I may have to make a decision like this in the future.
 
Faced with a similer choice recently, I chose a 686+(seven shot) 6" . Why ? Just because of the that +. I liked the idea of having an extra round. I tend to prefer smith triggers from what I've toyed with in the store. To be fair though, I only have smith revolvers, and no rugers to compare them to in my stable.
 
As posted earlier I was planning on ordering a Taurus 66 with a 6in Bbl. Found a good deal on a GP100 in Blue with 6 inch Bbl. Only $80.00 more than the Taurus and NIB. For the extra fitting work that goes into the Ruger It was worth it. I'm not all that enamored with Name Recognition as an added expense for a firearm. Browning and S&W are high on the list of Brands that charge extra for the name IMHO.
 
shoot them both and go with what feels better they are both good pistols
 
One thing to remember - people are often comparing older (pre-lock) Smiths vs. older Rugers. New vs. new, the triggers are quite comparable from what I've heard.

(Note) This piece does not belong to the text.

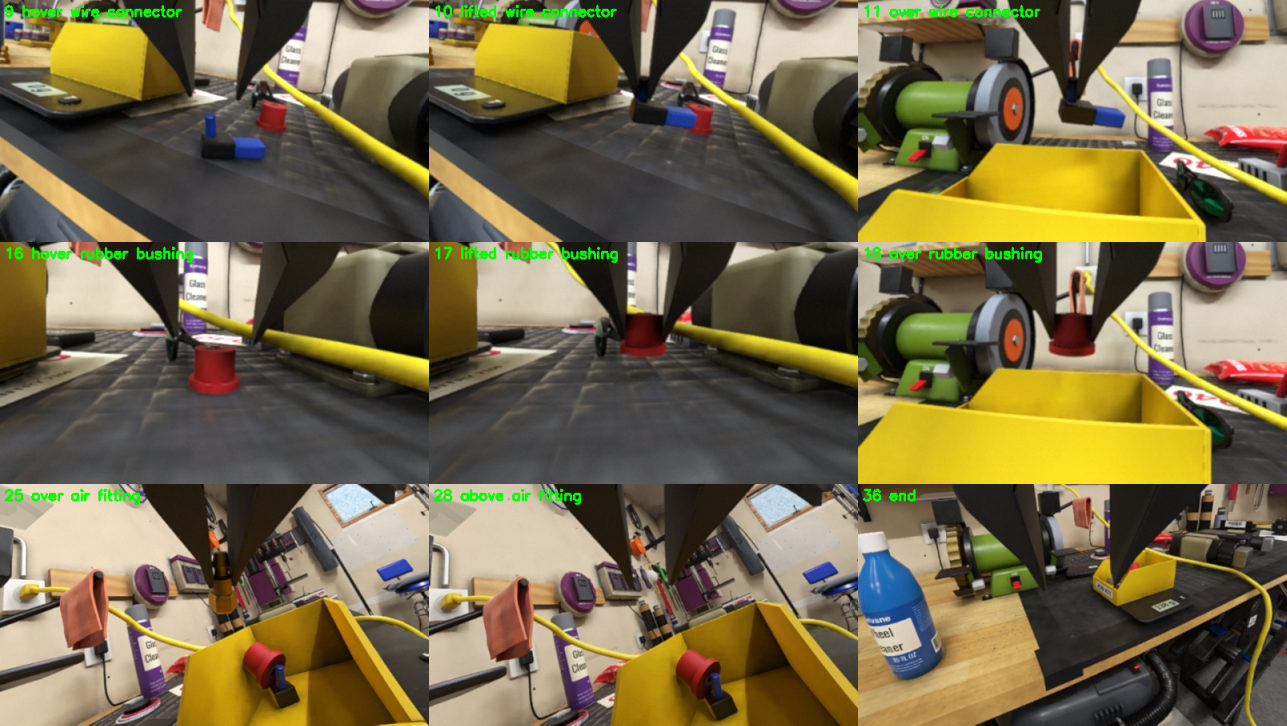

I'm pretty set on ordering a 686 (no Plus - not a real need for me, this is a range gun) from a friendly dealer if I don't run into a killer used GP100 at the next gun show - he has a better line on Smith products, so the difference only comes out to about $60 on my end.

I like the ability to ship the revolver to S&W's Performance Center down the road for their glass-bead finish and action job, and the lock doesn't offend me, so it's worth the extra cash.
 
This is an interesting topic, and I keep hearing people voting for the Ruger because it is "stronger". I'm no expert in these guns, but what makes the Ruger stronger and the S&W weaker??

There is no strength difference. If anything, I think metalurgists would suggest Smith's forged frames are stronger than Ruger's cast frames... but I think this is a nearly moot point as these both these guns should outlive you and your unborn children - and history has shown this to be true.

I think the "Rugers are stronger" myth comes from something you hear all the time: "They are built like a tank." Literally speaking, they are - the lines are all about function over form and when you see a Ruger, it looks and feels like a nice, strong tool - the kind you could have bouncing around in a tool box ready to shoot at any time.

For the Smiths, they have a nicer finish and more refined design. When you pick up a shiny new Smith, it feels almost as much like a piece of art as a tool and even though it is built to take all of the abuse of the Ruger, you don't want to throw it in a tool box. You want to lay it down on a soft velvet pad. Is it any less durable or any less of a shooter? No way.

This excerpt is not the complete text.